The $US2.1 billion HP paid for Palm is expected to help it differentiate in a ¬burgeoning tablet computer market that has been dominated by Apple's iPad. A growing number of PC and smartphone makers have announced competing tablets that run on Google's Android operating system or Windows 7 but HP will also develop a device on Palm's webOS in an attempt to stand out from the crowd. This will become a fiercely competitive market and these devices are already starting to find their way into the enterprise.
Even networking powerhouse Cisco Systems has entered the tablet market with a collaboration and communications device aimed squarely at business users. It too has been diversifying in recent times, announcing last year that it would compete against traditional business partners like Dell, HP and IBM in the server market.
Intel, the world's largest maker of computer chips, closed a couple of major deals in 2010. First up was a $US7.7 billion agreement in August, the biggest in the IT industry so far this year, to buy security software company McAfee.
Intel plans to integrate security technology into its chips as a way of gaining an edge on rivals including Advanced Micro Devices. Security is likely to become increasingly important as a broader range of products including cars and domestic appliances access the internet.
Just two weeks after the McAfee announcement, Intel was back in the news with a $US1.4 billion deal to acquire the wireless division of German group Infineon, which makes the chips used in Apple's iPhone and other smartphones. Intel dominates the global computer chip market, with a share of more than 80 per cent, but is exposed to the advance of smartphones, which look increasingly likely to become the primary way of accessing the internet in the next few years.
The other billion-dollar IT deals this year were German giant SAP's purchase of enterprise software maker Sybase for $US5.25 billion, announced in May, and Oracle's protracted $US7.4 billion buyout of Sun Microsystems, which finally closed in January after getting EU clearance.
The biggest technology trend in corporate IT this year has been the continued shift to cloud computing.

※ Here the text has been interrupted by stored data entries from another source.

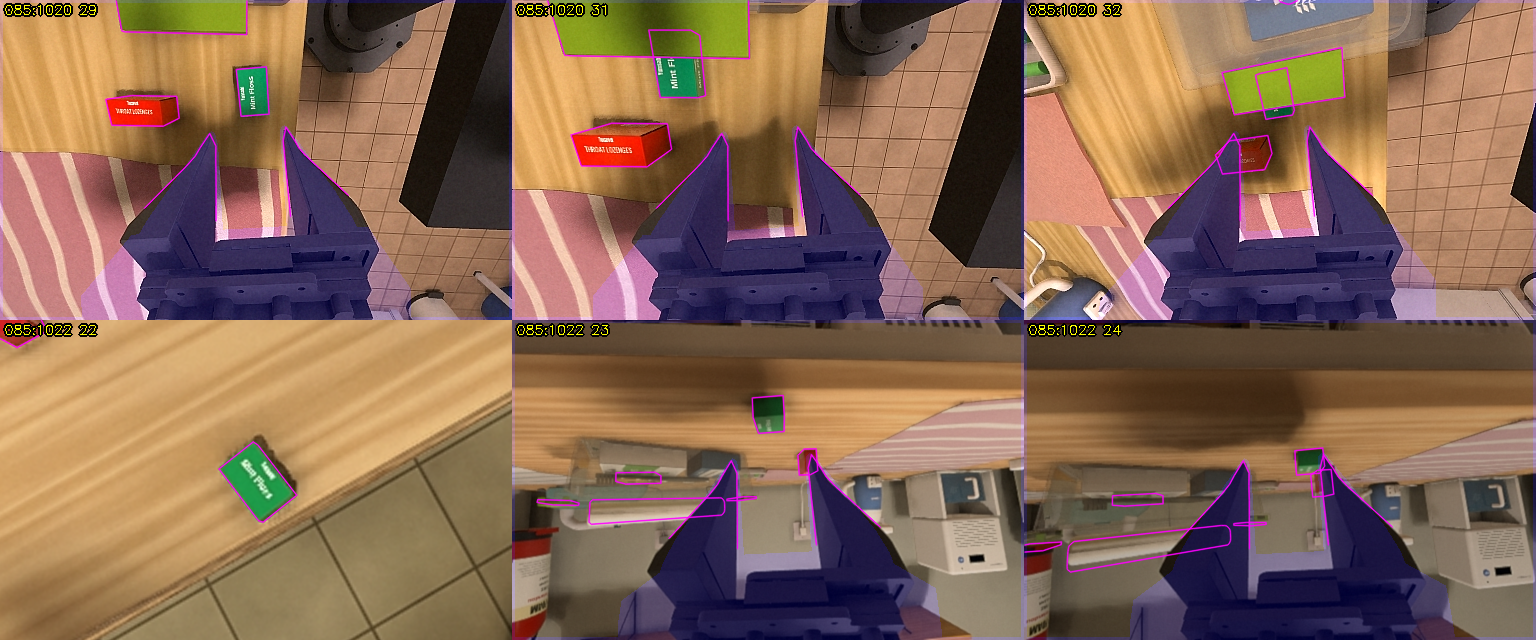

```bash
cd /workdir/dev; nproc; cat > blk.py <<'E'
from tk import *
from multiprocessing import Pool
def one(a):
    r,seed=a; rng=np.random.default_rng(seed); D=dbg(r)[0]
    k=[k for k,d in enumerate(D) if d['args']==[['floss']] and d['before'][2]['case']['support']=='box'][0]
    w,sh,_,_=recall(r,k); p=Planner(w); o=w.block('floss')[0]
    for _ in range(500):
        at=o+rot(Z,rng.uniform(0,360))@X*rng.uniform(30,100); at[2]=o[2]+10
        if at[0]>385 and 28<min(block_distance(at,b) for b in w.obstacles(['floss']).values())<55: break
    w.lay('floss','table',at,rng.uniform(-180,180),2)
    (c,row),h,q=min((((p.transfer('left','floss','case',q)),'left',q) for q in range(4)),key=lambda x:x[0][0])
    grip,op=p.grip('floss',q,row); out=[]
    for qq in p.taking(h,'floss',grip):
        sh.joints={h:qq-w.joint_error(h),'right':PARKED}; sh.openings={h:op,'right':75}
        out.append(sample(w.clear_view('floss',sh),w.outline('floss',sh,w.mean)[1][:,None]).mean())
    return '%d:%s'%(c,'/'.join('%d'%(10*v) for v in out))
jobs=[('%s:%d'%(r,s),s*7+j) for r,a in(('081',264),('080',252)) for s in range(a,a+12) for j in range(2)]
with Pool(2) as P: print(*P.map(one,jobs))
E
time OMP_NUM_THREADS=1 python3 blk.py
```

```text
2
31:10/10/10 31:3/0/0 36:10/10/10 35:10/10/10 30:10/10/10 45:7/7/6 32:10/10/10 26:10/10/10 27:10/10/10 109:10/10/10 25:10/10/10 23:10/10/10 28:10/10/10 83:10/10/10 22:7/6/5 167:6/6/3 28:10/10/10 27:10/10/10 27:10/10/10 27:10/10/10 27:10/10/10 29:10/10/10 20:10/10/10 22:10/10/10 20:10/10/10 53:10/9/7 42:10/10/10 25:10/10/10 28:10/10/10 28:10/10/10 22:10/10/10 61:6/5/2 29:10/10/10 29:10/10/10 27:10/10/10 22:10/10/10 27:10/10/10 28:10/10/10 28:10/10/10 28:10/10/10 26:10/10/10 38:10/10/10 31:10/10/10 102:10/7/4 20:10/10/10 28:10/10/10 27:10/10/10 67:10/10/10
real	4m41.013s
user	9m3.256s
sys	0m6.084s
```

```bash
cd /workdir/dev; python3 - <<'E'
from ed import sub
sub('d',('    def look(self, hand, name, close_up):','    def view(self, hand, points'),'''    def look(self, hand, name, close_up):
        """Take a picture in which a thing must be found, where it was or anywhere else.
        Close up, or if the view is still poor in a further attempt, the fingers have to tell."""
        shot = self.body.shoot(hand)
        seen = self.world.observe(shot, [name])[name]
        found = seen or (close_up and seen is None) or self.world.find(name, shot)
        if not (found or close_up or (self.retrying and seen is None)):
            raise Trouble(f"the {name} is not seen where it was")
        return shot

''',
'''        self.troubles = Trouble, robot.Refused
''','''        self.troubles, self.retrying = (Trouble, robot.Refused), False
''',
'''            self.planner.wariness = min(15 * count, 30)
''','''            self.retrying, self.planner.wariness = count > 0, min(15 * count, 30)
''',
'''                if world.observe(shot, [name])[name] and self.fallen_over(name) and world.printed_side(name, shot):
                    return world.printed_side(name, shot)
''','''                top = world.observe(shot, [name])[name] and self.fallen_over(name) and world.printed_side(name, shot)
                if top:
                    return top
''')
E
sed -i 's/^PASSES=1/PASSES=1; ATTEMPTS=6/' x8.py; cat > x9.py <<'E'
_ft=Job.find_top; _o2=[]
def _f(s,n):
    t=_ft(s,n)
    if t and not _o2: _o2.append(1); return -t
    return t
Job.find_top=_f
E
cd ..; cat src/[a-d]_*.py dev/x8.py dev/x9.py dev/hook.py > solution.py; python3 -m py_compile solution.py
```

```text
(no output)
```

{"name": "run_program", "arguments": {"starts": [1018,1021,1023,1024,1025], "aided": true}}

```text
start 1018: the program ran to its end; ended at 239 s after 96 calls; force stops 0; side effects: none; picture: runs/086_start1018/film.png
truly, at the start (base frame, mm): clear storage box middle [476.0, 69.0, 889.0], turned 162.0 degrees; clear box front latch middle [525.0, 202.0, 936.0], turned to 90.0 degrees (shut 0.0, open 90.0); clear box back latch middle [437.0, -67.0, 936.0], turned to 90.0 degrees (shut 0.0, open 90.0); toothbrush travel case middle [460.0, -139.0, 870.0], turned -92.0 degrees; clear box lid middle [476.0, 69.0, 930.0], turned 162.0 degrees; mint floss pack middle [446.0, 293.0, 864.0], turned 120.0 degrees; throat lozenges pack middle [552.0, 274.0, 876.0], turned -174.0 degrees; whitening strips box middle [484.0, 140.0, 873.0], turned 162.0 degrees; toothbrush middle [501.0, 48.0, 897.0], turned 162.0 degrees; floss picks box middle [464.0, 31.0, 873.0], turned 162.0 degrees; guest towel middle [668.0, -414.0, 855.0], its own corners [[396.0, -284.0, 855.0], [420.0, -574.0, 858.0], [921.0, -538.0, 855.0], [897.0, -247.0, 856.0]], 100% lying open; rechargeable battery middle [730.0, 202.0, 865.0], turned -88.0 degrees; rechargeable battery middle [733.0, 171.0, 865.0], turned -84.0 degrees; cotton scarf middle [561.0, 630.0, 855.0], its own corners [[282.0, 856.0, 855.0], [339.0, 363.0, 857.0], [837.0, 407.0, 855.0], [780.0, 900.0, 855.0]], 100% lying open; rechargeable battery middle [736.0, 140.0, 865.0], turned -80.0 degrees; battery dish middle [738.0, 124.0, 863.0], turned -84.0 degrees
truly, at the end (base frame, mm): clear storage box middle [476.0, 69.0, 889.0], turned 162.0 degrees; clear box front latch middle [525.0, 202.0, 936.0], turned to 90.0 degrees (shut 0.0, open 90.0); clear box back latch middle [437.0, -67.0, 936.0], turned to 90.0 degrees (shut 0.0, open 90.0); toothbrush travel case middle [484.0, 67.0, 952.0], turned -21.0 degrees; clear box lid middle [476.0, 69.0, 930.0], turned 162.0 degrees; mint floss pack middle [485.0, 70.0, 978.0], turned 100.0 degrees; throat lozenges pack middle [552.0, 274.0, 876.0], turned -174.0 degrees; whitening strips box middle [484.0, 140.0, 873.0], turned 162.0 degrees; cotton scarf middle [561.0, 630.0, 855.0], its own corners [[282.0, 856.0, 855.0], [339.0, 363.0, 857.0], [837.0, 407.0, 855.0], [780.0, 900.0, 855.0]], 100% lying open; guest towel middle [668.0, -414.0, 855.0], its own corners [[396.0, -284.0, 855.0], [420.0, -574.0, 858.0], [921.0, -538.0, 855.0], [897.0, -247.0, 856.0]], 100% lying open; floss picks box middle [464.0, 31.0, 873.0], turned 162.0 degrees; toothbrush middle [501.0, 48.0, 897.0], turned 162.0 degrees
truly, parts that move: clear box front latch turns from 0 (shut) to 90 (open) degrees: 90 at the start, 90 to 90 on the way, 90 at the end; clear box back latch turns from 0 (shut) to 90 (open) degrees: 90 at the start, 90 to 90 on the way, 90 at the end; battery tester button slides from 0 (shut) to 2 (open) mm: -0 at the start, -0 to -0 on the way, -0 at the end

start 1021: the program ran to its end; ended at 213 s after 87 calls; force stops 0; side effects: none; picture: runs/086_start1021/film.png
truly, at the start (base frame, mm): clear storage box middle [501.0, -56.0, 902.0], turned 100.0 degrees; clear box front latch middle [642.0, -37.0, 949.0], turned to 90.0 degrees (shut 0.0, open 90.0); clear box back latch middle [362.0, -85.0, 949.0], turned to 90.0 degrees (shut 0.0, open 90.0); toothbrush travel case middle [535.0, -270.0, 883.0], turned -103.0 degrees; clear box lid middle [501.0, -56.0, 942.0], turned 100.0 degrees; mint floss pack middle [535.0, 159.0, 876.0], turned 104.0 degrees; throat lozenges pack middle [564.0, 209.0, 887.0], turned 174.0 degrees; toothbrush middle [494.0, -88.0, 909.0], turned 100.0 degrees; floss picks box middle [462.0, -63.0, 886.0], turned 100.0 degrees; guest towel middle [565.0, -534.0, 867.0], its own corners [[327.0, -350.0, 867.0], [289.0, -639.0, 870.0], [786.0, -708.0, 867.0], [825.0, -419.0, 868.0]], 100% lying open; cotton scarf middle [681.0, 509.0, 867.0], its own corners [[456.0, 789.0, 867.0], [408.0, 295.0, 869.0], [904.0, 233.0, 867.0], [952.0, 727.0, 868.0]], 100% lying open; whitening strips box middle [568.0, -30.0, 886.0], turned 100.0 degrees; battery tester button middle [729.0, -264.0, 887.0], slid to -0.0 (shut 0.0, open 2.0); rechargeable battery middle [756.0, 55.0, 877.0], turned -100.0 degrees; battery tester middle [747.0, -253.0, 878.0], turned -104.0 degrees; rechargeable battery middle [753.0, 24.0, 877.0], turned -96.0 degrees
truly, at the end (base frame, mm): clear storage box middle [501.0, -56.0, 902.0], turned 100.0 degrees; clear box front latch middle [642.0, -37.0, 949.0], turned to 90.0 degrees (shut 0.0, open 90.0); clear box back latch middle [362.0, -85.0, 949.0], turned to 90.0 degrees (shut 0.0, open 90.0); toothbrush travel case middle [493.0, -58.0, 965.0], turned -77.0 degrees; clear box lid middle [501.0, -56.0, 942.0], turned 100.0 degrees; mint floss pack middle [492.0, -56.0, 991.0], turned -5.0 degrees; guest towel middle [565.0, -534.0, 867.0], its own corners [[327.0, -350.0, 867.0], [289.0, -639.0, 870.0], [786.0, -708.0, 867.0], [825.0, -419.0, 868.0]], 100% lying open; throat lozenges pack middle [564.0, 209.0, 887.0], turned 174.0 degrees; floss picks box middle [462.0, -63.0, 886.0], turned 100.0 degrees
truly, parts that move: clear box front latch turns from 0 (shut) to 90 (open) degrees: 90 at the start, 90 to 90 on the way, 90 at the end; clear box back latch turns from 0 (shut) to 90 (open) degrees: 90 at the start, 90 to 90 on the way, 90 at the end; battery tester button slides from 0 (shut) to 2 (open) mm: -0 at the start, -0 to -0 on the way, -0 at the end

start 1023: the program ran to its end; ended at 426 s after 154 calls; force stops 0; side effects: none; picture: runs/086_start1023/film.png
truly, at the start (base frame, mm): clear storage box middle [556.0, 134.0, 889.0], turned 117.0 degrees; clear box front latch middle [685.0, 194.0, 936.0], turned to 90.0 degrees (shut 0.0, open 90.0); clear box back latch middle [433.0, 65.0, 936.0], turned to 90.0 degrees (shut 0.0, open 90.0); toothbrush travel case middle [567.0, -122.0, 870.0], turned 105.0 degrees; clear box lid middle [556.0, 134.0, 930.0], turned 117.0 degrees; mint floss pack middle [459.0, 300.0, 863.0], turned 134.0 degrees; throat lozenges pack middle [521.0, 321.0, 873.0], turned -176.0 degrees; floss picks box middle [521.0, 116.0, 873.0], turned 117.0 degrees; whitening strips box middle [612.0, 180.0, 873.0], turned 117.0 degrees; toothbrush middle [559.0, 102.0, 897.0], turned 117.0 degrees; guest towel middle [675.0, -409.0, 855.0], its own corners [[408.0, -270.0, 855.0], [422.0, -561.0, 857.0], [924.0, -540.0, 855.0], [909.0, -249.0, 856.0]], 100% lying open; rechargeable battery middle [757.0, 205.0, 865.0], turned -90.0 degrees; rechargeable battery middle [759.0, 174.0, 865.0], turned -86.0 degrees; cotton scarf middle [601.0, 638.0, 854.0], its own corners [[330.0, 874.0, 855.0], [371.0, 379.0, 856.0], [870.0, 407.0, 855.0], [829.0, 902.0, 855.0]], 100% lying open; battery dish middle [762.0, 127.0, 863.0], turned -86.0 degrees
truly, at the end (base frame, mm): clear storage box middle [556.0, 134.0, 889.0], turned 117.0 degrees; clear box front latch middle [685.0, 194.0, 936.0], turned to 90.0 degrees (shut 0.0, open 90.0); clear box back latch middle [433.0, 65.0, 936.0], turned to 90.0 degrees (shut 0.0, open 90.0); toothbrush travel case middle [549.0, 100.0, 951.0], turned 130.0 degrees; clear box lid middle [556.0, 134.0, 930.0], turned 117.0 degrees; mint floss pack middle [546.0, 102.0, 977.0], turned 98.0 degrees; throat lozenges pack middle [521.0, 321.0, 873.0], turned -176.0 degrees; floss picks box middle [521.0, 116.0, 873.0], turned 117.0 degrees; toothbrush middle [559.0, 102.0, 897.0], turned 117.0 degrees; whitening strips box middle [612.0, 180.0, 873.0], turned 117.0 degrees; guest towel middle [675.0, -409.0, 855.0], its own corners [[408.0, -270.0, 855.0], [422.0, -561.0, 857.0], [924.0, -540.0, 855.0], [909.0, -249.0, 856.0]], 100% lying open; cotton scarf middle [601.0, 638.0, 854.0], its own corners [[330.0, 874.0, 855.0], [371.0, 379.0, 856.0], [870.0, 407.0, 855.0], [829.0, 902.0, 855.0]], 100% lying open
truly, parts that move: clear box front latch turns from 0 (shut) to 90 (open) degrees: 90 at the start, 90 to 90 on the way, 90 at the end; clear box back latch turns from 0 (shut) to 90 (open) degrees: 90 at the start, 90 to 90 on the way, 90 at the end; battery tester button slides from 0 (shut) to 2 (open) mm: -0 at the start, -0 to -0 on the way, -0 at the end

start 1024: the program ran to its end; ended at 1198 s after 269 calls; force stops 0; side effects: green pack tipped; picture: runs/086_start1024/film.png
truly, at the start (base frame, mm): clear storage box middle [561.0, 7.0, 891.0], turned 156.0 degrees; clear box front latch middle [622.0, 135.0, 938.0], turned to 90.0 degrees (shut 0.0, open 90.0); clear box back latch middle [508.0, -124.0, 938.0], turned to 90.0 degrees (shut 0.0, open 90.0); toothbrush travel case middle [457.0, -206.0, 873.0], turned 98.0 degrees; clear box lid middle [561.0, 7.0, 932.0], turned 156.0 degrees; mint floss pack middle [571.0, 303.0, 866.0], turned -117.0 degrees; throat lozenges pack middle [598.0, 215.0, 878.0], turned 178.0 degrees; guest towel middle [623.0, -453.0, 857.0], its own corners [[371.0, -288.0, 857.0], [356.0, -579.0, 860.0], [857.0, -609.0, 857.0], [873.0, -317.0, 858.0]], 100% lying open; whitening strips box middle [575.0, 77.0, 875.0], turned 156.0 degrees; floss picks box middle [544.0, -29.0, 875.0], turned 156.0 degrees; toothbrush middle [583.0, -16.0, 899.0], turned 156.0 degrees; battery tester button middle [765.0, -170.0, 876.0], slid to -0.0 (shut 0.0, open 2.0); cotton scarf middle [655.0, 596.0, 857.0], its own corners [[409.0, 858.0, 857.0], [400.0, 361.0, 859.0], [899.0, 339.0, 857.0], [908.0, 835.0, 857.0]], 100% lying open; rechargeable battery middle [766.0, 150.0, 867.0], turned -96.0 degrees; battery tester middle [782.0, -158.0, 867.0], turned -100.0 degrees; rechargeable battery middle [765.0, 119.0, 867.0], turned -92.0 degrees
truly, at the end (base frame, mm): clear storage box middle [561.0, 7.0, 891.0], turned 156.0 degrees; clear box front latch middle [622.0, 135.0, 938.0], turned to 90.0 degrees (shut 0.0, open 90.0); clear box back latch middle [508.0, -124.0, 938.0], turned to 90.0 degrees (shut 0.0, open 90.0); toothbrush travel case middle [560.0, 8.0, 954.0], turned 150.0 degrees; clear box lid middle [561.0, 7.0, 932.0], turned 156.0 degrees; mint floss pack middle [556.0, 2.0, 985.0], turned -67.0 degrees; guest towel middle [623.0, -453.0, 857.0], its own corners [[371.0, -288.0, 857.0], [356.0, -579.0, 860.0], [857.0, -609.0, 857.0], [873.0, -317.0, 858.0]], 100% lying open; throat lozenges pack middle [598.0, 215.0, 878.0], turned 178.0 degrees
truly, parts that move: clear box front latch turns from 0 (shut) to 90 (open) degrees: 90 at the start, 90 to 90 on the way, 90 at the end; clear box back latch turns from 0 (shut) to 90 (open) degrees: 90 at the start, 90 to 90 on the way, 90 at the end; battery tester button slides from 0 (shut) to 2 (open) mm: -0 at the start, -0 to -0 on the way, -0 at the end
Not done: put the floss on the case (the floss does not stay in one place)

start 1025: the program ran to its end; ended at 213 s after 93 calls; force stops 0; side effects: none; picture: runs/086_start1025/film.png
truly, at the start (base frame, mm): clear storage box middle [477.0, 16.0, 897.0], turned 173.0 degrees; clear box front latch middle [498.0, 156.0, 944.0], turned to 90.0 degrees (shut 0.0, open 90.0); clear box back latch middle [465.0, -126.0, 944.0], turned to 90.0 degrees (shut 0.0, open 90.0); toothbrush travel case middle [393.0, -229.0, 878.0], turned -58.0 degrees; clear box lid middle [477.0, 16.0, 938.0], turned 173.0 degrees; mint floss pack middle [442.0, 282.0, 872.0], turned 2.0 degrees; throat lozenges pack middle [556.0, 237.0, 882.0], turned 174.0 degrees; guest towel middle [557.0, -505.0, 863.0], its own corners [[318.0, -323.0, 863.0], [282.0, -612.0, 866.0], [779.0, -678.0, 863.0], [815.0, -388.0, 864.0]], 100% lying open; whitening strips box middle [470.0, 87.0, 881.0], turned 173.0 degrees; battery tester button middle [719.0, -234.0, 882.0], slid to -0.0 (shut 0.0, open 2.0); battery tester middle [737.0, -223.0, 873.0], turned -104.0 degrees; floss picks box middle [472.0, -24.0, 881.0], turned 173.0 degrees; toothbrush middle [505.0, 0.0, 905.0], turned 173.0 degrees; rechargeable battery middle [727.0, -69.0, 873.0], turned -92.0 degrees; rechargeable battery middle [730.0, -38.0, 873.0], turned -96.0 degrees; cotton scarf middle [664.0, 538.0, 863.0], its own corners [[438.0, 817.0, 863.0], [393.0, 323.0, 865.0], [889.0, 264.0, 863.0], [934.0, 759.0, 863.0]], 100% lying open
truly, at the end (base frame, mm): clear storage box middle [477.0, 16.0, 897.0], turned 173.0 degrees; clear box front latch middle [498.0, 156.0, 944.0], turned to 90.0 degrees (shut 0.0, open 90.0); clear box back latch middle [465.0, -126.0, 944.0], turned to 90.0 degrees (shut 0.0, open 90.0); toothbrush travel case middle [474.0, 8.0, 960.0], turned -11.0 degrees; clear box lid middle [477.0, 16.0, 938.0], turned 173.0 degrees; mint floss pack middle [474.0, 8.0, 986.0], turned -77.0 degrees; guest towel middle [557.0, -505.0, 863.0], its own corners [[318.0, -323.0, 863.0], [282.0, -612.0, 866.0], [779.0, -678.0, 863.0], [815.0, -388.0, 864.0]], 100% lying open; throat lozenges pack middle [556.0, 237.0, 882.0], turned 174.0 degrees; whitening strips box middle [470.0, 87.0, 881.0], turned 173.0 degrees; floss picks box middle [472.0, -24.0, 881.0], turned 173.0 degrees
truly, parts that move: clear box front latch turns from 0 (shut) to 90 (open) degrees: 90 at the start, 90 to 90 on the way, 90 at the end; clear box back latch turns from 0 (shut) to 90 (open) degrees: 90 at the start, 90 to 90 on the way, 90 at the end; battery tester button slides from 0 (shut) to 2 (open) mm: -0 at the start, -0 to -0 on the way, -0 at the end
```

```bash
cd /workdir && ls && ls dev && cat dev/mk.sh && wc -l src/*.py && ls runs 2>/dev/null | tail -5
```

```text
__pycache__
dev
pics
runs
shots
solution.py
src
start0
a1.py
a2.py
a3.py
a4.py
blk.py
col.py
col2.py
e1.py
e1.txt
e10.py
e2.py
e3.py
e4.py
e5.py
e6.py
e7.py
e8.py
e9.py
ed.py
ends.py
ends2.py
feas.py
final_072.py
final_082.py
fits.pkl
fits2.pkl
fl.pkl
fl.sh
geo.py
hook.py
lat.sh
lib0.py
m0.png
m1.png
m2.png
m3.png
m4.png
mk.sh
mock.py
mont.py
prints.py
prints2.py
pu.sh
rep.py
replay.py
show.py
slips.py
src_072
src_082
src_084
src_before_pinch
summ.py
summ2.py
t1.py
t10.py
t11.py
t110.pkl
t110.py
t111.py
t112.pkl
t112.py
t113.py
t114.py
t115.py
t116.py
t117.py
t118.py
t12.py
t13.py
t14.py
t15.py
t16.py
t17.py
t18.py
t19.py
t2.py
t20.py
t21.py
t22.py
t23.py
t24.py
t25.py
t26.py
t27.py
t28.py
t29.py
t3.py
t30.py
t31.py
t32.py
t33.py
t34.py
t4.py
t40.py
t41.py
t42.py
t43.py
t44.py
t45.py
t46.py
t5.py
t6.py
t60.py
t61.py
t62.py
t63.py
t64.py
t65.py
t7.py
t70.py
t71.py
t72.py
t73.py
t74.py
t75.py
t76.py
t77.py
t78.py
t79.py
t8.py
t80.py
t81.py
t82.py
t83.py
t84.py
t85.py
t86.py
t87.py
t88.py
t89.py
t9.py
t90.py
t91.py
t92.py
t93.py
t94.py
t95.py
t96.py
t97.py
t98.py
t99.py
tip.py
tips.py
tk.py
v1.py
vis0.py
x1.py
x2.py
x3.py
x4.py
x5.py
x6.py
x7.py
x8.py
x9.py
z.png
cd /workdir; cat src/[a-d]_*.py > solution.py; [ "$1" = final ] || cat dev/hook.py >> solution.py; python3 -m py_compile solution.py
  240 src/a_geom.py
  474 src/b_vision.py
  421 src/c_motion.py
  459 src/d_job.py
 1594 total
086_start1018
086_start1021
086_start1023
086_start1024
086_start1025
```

While plenty of CIOs remain sceptical, even suspicious, about vendor hype, most have started looking for more flexible ways of accessing resources without paying upfront for costly new IT resources.
That trend has been driven by the global downturn but the reluctance of major players like Amazon and Google to build infrastructure in Australia has left the door open for others, including ¬Telstra and Optus, which can provide services without sending customer data offshore. This has been important for government departments but many corporate CIOs also remain reluctant to play until they can be assured that data is housed in Australia.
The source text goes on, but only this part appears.